Michael J. Powell is an American R&B musician, record producer and arranger who is best known for his work as producer for eight time Grammy Award-winning soul / R&B vocalist Anita Baker.

Powell was born in Chicago and lived there until his family moved to Detroit when he was nine years old. In 1974, he formed a band called Chapter 8. A year later, Anita Baker joined Chapter 8 in Detroit. They eventually got a record deal with Ariola.

The self-titled album came out in fall of 1979. Two singles hit the R&B charts: "Ready for Your Love" and "I Just Wanna Be Your Girl". Ariola Records was bought by Arista. In 1983, Powell reunited with Baker and had a hit single with “No More Tears” featured on her album The Songstress.

Beginning in 1986, Baker collaborated with producer Michael J. Powell and keyboardist Sir Dean Gant on a series of critically acclaimed projects.
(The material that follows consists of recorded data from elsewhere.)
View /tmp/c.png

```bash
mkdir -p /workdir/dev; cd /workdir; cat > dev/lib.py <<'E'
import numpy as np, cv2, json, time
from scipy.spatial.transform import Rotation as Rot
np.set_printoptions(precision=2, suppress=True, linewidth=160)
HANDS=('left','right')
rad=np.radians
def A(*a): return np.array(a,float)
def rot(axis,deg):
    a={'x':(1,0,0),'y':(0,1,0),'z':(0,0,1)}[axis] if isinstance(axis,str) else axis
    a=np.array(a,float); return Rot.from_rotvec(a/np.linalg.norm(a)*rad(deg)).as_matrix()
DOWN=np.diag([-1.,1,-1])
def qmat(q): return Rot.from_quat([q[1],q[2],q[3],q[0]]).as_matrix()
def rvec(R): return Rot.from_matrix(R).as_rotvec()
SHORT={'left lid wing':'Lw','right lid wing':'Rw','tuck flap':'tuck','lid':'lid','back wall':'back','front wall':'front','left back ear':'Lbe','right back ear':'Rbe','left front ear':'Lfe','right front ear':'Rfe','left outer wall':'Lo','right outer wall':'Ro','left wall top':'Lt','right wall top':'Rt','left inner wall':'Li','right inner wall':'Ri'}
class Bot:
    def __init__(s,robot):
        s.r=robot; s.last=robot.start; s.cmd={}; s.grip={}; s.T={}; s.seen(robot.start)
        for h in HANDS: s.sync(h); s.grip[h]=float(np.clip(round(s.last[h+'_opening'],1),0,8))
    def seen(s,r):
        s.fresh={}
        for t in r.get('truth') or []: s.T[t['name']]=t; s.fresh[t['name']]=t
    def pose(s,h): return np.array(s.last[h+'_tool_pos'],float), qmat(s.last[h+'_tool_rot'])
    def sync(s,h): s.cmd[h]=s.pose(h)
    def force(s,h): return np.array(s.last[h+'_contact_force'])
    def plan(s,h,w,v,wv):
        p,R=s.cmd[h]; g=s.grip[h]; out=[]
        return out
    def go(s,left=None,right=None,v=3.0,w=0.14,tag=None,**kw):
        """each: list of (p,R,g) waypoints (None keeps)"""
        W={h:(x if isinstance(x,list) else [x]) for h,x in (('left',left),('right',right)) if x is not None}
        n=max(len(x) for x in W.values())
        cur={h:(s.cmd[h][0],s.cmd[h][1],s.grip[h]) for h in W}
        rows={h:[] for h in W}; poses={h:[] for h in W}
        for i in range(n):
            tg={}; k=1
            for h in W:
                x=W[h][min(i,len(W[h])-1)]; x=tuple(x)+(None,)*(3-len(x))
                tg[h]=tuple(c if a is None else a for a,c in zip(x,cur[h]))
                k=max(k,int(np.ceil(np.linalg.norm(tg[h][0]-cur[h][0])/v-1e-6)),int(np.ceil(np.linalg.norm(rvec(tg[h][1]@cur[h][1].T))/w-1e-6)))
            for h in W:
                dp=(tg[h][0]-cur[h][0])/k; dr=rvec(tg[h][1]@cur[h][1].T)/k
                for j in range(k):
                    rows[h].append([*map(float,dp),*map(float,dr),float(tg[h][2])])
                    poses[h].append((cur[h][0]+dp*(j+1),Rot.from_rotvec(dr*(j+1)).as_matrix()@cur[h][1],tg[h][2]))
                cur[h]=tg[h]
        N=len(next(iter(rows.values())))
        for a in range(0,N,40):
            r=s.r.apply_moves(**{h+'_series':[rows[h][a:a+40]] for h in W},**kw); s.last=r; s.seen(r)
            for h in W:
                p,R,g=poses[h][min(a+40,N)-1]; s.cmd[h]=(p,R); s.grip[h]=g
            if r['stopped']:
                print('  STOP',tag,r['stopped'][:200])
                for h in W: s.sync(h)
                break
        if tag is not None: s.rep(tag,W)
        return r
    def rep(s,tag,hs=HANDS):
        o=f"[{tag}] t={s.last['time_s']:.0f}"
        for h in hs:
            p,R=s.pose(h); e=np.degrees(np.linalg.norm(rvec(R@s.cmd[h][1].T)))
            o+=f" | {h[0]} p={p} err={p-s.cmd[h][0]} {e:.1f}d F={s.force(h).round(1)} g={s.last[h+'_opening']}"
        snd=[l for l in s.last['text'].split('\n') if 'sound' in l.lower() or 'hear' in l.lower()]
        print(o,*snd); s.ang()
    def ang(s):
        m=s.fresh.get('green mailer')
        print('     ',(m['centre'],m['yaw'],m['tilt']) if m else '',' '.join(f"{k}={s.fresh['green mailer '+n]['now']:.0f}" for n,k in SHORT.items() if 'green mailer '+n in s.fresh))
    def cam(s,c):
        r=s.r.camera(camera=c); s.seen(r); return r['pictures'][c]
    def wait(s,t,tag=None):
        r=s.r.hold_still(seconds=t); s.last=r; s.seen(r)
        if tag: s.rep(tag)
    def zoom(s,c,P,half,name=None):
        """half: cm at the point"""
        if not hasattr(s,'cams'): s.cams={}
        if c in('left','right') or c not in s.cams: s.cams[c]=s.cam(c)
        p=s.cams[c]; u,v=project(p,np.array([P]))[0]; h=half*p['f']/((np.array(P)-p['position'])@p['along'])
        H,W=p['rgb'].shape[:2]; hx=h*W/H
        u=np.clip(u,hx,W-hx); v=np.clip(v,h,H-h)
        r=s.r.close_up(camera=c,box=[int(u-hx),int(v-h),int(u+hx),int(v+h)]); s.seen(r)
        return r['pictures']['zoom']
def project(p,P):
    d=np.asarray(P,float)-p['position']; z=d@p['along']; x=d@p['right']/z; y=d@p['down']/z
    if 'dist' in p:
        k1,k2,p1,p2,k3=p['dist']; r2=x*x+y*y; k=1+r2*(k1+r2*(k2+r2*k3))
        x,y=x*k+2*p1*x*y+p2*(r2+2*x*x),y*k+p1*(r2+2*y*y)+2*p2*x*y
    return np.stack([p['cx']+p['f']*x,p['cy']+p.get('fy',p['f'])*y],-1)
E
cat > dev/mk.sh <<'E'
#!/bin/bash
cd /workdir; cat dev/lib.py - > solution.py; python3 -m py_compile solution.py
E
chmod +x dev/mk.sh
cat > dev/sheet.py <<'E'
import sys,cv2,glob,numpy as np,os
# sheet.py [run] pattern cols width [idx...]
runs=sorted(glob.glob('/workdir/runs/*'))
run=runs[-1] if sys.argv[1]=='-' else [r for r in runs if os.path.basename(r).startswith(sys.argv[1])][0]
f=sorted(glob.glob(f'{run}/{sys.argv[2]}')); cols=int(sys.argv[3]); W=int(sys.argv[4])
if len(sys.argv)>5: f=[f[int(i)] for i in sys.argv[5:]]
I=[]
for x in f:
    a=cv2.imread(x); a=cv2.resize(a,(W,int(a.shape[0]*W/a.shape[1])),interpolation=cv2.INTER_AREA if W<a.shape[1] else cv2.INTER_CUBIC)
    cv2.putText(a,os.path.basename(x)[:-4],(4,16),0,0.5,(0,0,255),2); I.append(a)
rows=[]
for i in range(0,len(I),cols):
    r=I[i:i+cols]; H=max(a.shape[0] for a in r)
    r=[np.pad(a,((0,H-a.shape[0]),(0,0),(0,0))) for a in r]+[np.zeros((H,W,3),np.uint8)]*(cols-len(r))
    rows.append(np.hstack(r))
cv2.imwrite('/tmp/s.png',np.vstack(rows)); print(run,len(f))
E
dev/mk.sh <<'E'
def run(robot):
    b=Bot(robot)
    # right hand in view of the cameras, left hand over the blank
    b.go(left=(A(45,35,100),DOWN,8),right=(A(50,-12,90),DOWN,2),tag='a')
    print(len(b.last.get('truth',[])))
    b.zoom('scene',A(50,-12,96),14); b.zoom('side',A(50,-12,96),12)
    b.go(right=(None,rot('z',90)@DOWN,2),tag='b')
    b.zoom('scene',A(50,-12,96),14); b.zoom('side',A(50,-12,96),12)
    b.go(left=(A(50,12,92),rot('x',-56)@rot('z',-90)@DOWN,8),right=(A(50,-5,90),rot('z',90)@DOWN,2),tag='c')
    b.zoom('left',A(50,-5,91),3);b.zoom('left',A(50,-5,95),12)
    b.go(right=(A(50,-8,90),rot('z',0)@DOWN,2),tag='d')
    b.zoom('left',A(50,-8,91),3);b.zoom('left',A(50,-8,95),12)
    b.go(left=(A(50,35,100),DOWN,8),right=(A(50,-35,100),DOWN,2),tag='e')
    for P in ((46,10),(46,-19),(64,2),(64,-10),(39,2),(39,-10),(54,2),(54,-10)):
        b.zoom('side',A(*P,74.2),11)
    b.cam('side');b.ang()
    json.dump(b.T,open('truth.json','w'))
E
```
This partnership resulted in three multi-platinum albums Rapture in 1986, Giving You the Best That I Got in 1988 (which reached Number 1 on The Billboard 200) and Compositions in 1990.

Together with co-producer Sir Gant, Powell worked in 1987 as co-producer and arranger of the song "Without You", a composition of Lamont Dozier, that was recorded as a duet by the R&B singers Peabo Bryson and Regina Belle. The song was the love theme from the comedy film Leonard Part 6, released the same year, starred Bill Cosby, and was also recorded for Bryson's album Positive, released in 1988.

Powell also worked on "Without You" as guitarist. The song was released as a single and peaked at No. 8 on the Adult Contemporary Tracks, No. 14 on the R&B chart, No. 85 on the UK Singles, and No. 89 on the Billboard Hot 100, between 1987 and 1988.

In 1991, Powell helped produce Patti LaBelle's Grammy-winning album, Burnin' and Gladys Knight's solo album Good Woman, both on MCA Records.